As soon as I got back from Calgary I HAD to do two things- get groceries and wash my car.
Grocery shopping- uneventful. Though I have to admit that I'm a grocery-looker. I always check out what people are buying. There are times when I have to avert my gaze and pick my jaw up off the floor standing there in line. One guy seriously had this- spam, ground beef, 2 pkgs hot dogs, 1 gallon ice cream and 3 loaves of bread. What the? And this is not uncommon for single men to buy! Can you say recipe for a heart attack?

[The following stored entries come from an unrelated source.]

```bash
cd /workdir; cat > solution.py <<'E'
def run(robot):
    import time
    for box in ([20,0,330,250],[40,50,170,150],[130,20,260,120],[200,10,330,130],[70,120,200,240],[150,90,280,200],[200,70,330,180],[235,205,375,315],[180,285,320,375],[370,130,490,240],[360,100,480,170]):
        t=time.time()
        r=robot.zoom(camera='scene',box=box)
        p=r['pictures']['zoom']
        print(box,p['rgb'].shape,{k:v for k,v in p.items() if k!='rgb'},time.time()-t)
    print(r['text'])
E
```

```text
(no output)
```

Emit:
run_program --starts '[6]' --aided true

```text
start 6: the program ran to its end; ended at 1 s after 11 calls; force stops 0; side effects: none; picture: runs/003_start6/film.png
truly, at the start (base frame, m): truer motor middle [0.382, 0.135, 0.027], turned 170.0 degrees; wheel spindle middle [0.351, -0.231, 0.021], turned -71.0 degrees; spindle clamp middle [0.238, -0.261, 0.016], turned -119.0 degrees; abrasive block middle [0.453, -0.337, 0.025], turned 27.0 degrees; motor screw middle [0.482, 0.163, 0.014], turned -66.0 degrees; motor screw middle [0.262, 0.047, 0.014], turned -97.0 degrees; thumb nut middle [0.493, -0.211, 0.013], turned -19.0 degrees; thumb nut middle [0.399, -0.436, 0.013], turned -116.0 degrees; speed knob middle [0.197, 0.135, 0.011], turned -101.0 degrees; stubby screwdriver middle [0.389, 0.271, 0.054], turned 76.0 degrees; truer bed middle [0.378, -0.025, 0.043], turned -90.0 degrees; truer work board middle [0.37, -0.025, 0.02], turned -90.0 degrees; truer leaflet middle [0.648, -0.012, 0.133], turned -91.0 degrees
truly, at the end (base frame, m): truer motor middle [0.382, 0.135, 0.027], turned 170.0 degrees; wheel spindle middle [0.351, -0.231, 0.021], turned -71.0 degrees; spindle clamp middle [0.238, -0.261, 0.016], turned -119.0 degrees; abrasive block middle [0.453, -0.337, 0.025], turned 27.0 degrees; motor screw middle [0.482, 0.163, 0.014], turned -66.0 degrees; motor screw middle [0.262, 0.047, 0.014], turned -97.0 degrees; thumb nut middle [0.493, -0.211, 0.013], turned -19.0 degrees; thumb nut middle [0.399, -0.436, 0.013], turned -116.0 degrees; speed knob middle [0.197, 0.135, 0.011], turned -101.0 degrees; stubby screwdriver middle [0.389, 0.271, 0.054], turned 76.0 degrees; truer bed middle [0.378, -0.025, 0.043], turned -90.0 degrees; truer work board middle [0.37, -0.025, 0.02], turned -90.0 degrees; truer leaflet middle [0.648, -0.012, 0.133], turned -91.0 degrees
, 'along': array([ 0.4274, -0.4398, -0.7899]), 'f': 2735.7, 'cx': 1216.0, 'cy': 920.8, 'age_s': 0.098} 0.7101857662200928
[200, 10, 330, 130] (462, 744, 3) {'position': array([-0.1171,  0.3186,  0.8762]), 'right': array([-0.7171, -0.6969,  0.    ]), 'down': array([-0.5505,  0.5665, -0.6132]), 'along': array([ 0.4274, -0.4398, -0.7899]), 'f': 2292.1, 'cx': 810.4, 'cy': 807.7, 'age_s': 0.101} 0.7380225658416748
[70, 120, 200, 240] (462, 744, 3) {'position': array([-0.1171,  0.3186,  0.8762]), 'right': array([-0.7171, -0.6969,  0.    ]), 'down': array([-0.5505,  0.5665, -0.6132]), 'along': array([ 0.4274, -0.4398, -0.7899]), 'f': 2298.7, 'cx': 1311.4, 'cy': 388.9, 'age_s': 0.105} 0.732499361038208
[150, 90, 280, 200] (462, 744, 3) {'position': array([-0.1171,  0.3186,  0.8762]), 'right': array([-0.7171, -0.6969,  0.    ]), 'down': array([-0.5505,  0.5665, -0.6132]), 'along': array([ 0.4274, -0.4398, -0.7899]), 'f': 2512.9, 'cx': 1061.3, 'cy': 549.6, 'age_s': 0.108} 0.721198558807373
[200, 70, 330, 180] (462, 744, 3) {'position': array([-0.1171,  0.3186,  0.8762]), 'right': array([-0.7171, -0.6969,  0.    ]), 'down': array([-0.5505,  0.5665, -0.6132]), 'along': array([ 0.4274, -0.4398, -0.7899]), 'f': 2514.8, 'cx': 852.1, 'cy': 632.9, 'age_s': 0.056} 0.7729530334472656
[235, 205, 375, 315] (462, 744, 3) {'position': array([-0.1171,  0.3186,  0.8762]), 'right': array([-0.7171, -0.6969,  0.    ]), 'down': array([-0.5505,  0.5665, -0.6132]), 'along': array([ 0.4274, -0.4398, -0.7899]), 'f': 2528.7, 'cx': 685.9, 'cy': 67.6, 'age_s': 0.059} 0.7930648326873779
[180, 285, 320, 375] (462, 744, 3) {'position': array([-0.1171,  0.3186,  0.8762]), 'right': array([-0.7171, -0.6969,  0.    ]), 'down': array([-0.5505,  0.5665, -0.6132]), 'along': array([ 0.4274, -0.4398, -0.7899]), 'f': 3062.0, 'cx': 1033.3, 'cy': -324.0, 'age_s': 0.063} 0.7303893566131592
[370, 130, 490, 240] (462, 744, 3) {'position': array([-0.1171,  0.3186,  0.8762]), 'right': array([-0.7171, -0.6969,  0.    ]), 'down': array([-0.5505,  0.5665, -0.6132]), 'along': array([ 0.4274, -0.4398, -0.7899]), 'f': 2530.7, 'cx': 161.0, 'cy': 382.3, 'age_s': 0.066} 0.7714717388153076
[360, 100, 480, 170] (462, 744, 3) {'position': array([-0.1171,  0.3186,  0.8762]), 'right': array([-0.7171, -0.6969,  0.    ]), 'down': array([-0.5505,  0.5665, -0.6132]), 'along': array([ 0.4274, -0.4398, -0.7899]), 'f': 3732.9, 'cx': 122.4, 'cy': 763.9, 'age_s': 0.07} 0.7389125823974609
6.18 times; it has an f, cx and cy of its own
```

How did I know he was single you ask? Well, because he was ugly! Hahaha... sorry, that came from a joke my brother told me over the holidays. I shouldn't repeat jokes he tells because then I look bad. But they are usually kind of funny in an un-PC way.
Carwash- also uneventful. It had to be done. My car was one big salt block. Calgary roads are like driving on concentrated saline solution mixed with mud. My car was soooo salty that I got dehydrated just sitting in it. Bighorn sheep came down from the mountains just to lick it.
As I sprayed my car, I saw an SUV pull in that was spotless. Good Lord. Are people so weird that they have to wash cars that are already clean? I watched the guy step out of his shining vehicle, and he was kind of cute. Then I thought to myself, I don't care if he looked all like Brad Pitt-like and whispered sweet nothings in my ear, I'd have to respond, "Thanks but no thanks... Freak." No, he wouldn't be obsessive-complusive AT ALL. Stay away from that shit, far far away.
... Like that would happen anyways. Oops, daydreaming again.
Blah blah blah. I think I'll go back to not blogging. Or maybe I'll go take off my crankypants and put on something charming. C'mon, I can be charming! Hmm, maybe tomorrow.